Former Haitian dictator Jean-Claude 'Baby Doc' Duvalier with partner Veronique Roy in the Haitian capital of Port-au-Prince in 2012. Swoan Parker/Reuters

Jean-Claude Duvalier, also known as "Baby-Doc", who ruled Haiti with notorious brutality from 1971 to 1986, has died at the age of 63 of a suspected heart attack.

Duvalier took over the presidency of Haiti when his father, the equally notorious "Papa Doc" died in 1971, and was overthrown in 1986.

His dictatorship was accused of torture and corruption, leaving the country as the poorest in the Western Hemisphere under Duvalier's mismanagement.

Haiti's special police unit, Tontons Macoute, were feared throughout the country, and under Duvalier's regime many political opponents were thrown into jail or simply disappeared, never to be seen again.
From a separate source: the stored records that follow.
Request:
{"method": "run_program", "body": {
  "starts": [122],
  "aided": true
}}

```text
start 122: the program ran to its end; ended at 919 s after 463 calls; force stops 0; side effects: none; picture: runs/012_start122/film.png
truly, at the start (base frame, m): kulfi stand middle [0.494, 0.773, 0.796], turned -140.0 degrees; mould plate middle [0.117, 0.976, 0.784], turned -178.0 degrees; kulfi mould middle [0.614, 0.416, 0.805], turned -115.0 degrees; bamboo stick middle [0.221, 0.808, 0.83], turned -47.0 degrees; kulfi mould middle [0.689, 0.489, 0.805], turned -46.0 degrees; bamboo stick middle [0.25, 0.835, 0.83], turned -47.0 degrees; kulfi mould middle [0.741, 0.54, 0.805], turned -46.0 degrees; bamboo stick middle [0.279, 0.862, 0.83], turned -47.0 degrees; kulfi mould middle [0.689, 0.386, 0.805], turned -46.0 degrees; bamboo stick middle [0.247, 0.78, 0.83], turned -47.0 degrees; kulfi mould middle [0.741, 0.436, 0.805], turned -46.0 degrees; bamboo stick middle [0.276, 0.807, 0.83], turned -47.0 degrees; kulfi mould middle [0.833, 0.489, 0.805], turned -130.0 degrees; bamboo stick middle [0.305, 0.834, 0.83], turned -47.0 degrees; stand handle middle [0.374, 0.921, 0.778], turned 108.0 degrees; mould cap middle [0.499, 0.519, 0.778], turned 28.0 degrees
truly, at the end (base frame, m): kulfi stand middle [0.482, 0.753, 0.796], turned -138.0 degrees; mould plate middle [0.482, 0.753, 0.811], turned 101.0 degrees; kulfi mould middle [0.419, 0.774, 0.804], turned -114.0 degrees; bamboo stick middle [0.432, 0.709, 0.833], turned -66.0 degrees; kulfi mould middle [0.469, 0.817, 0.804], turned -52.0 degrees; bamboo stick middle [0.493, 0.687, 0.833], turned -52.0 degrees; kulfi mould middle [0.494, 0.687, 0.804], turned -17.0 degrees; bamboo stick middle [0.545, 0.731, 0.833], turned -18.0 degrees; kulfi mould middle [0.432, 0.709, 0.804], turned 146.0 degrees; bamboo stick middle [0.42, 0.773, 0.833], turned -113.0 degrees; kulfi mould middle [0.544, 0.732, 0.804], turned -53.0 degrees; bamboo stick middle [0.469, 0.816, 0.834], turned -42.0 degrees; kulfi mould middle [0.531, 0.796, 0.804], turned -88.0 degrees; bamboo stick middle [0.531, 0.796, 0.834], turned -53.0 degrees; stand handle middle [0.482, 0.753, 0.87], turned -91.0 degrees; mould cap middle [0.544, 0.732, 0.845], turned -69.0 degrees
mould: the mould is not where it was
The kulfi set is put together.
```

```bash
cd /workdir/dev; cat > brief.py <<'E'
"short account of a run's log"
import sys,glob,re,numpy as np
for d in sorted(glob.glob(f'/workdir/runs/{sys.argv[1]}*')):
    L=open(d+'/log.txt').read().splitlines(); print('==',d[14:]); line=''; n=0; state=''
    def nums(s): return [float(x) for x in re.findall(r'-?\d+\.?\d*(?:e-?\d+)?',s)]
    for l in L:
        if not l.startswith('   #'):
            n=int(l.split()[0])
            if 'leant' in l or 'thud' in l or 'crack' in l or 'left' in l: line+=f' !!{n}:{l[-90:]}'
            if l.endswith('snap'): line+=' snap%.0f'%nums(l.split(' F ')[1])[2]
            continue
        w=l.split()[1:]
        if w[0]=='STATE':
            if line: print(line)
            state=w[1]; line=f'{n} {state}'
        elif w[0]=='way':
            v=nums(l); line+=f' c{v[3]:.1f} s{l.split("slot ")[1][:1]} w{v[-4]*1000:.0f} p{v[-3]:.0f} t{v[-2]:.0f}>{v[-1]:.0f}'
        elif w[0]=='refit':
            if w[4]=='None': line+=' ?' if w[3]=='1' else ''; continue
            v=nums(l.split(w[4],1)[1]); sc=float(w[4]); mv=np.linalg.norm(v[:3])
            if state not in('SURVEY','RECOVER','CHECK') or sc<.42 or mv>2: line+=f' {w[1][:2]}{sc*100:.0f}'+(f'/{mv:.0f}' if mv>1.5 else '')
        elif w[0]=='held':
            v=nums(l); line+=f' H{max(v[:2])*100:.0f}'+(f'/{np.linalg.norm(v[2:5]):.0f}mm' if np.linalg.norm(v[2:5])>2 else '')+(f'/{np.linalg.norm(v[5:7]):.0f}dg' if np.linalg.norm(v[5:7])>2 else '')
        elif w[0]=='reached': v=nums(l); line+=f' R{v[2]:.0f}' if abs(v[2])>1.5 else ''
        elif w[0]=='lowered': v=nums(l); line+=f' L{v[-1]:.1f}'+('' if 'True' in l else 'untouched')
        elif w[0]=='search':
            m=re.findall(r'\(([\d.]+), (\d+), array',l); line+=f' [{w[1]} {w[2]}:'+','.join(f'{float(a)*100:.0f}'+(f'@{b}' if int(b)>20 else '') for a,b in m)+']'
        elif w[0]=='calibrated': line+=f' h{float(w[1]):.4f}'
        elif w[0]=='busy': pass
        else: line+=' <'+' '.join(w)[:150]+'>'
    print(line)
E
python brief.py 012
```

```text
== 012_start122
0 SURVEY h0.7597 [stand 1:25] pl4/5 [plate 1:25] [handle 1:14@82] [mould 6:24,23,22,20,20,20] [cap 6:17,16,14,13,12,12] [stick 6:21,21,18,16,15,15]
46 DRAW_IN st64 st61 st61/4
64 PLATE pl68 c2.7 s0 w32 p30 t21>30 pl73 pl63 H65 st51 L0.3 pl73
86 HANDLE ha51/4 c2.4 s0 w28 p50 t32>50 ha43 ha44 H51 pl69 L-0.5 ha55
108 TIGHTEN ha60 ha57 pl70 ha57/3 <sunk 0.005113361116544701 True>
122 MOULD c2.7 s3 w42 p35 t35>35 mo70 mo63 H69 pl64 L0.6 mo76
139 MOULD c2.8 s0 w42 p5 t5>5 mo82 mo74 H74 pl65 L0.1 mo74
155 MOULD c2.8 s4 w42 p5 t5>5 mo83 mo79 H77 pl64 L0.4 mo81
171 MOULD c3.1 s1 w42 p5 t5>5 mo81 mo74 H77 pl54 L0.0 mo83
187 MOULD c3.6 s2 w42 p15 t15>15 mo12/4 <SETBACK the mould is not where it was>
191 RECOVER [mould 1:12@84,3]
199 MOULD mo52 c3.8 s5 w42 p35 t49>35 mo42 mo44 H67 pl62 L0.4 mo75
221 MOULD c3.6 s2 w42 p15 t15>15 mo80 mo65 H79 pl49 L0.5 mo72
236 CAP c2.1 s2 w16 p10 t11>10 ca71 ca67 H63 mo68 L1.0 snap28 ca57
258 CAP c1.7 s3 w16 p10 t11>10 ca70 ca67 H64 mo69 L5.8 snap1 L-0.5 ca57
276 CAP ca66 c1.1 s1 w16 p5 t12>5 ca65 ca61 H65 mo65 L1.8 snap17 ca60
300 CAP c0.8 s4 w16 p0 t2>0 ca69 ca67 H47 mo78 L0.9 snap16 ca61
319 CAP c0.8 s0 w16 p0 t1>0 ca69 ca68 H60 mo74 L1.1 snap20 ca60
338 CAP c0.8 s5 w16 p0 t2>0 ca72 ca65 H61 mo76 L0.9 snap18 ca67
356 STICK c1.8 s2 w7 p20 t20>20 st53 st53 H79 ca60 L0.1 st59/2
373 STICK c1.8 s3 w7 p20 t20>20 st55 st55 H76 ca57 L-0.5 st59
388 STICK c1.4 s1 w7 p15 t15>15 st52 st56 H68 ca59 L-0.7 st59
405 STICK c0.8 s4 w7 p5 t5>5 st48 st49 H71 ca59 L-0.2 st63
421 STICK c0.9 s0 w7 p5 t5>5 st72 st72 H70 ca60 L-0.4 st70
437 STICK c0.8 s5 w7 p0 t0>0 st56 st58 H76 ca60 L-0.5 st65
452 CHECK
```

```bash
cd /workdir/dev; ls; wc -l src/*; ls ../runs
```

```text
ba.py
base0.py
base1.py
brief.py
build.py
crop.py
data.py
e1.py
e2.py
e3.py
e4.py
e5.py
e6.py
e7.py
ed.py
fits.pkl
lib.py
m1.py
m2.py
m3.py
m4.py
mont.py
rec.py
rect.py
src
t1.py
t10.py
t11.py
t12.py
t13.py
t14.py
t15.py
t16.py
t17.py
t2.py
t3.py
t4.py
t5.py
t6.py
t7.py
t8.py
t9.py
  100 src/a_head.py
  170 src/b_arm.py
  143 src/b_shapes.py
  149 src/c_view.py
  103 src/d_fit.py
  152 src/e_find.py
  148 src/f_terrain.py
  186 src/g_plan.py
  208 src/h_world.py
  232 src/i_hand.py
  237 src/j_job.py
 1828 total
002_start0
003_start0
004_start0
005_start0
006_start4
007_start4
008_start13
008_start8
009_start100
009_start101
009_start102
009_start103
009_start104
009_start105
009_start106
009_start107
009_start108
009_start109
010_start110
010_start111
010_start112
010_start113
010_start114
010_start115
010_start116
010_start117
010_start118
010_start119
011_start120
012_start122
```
The Macoute routinely tortured people, and burned people alive and left them hanging in trees as a warning to the Haitian people.

Papa Doc
Baby-Doc Duvalier's father, Papa-Doc, was equally brutal in his treatment of political opponents Wikipedia

The force was named after a Haitian bogeyman Tonton Macoute (Uncle Gunnysack) – a sort of anti-Santa Clause who would snatch bad children away at Christmas and eat them for breakfast.

It is claimed much of Duvalier's fortune came from the drugs trade and the selling of organs of dead Haitians. Despite the country's poverty he is said to have spent some $3m (£1.8m) on his wedding in 1980, and a similarly huge amount on his subsequent divorce.

Duvalier went into exile in France in 1986 but returned to Haiti in 2011 and was arrested on charges of corruption and embezzlement, to which he pleaded not guilty in 2013.

It was suspected he stole as much as £300m from the nation, spending it on a lavish lifestyle of luxury villas and fancy cars.

On his return Duvalier claimed he came home out of compassion for the estimated 150,000 who died in the 2010 earthquake.

In a speech, breathtaking for its hypocrisy, he said: "I take this opportunity to publicly present my condolences to my millions of partisans who, after my voluntary departure from Haiti to avoid bloodshed and facilitate the rapid conclusion of the political crisis in 1986 were delivered to themselves.

"Thousands were brutally murdered, smoky, grilled, who have suffered the torment of 'pe lebrun' word that became sadly notorious, their homes, their goods looted, déchoukés, burned. And all this under the glare of the cameras around the world."

Perhaps fortunately for the dictator, his regime controlled Haiti before the advent of YouTube.